Als er seine zunächst etwas angestrengt wirkende Stimme zu „Bennie and the Jets“ erhebt, in die Tasten greift und seine sechsköpfige Band ihn machtvoll begleitet, müssen sich die Ohren erst noch an die Lautstärke gewöhnen. Immerhin zeigen nicht AC/DC oder Metallica Bühnenpräsenz, sondern ein Mann und seine Mitstreiter, die vor allem für mitfühlende, einfühlsame Balladen stehen.

Doch der von der englischen Königin geadelte Ausnahmekönner wird besser. Immer besser! Viel besser! Und die Stimmung steigt mit fast jedem der 25 Songs. Nach jedem Titel erhebt sich die begeisterte Anhängerschaft des 72-Jährigen von den Sitzen und spendet Applaus. Der Erfolg auf seiner zweiten Station von sechs in Deutschland stattfindenden Konzerten im Rahmen der dreijährigen Mammut-Abschiedstournee ist Elton John von Anfang an sicher. Am authentischsten ist Sir John, wenn sich die Band zurücknimmt. Beispielsweise beim eher weniger bekannten „Indian Sunset“, nur von Percussions und seinem Klavier untermalt, in dem man förmlich die Büffelherde über die Prärie trommeln hört. Und erst recht natürlich bei seinem etwa zur Hälfte des fast dreistündigen Konzerts Solo vorgetragenen „Candle in the Wind“, seiner erfolgreichsten Single.

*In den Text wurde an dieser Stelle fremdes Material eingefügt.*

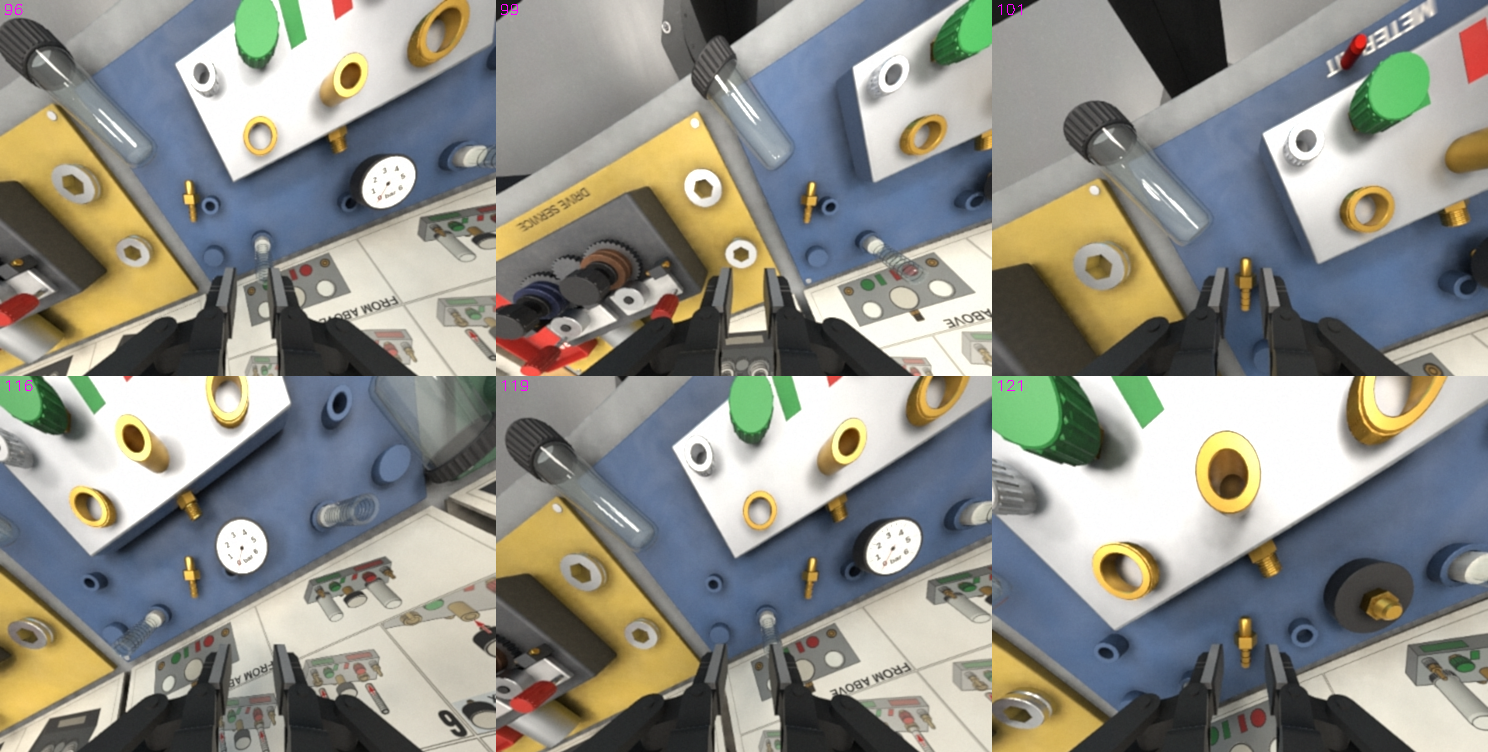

Bei Elton John muss alles gigantisch sein. Ist es auch. Dazu zählt auch die riesige Video-Leinwand, auf der, passend abgestimmt zu allen Songs, Filme oder knallbunte Kreationen für ein Gesamtkunstwerk sorgen — bei „Candle in the Wind“ bewegte Bilder von Marylin Monroe, der er ursprünglich diesen Titel gewidmet hat (erst später auch Lady Diana), bei „Rocket Man“ grandiose Aufnahmen aus dem Weltall. Bei „Crocodile Rock“ kann der Commander des British Empire seine Stimme schonen: Das Singen übernimmt über weite Strecken die Zuhörerschaft.

Reginald Kenneth Dwight, wie der Superstar mit bürgerlichem Namen heißt, wird auch politisch und bekennt: „Wir brauchen keinen Brexit. Wir müssen in Europa zusammenhalten.“ Den treffenden Song dazu gibt es schon seit 1995 und auch an diesem Abend: „Believe“. Darin heißt es: „Liebe kennt keine Grenzen.“

Wie bedeutend Elton John ist, zeigt sich allein schon daran, dass er Dutzende von Welthits geschaffen, für die an diesem Abend die Zeit nicht reicht. Wie gern hätte man noch „Sacrifice“, „Nikita“, „A Word in Spanish“, „Made in England“ und vor allem das eingängige „Can You Feel the Love Tonight“ aus seiner Kehle vernommen!

Doch ein Titel ist unverzichtbar: „Your Song“ als erste der beiden Zugaben, womit Elton John 1970 den Durchbruch schaffte. Spätestens als zum Abschluss „Goodbye Yellow Brick Road“ erklingt, kommt Wehmut auf und viele der treuen Fans müssen manche Träne aus den Augen wischen bei seinem letzten Auftritt in Baden-Württemberg. Dann entschwebt der Meister auf der Bühne mittels eines Lifts nach oben und wenig später vom Flughafen Echterdingen auf Nimmerwiedersehen in Richtung englische Heimat.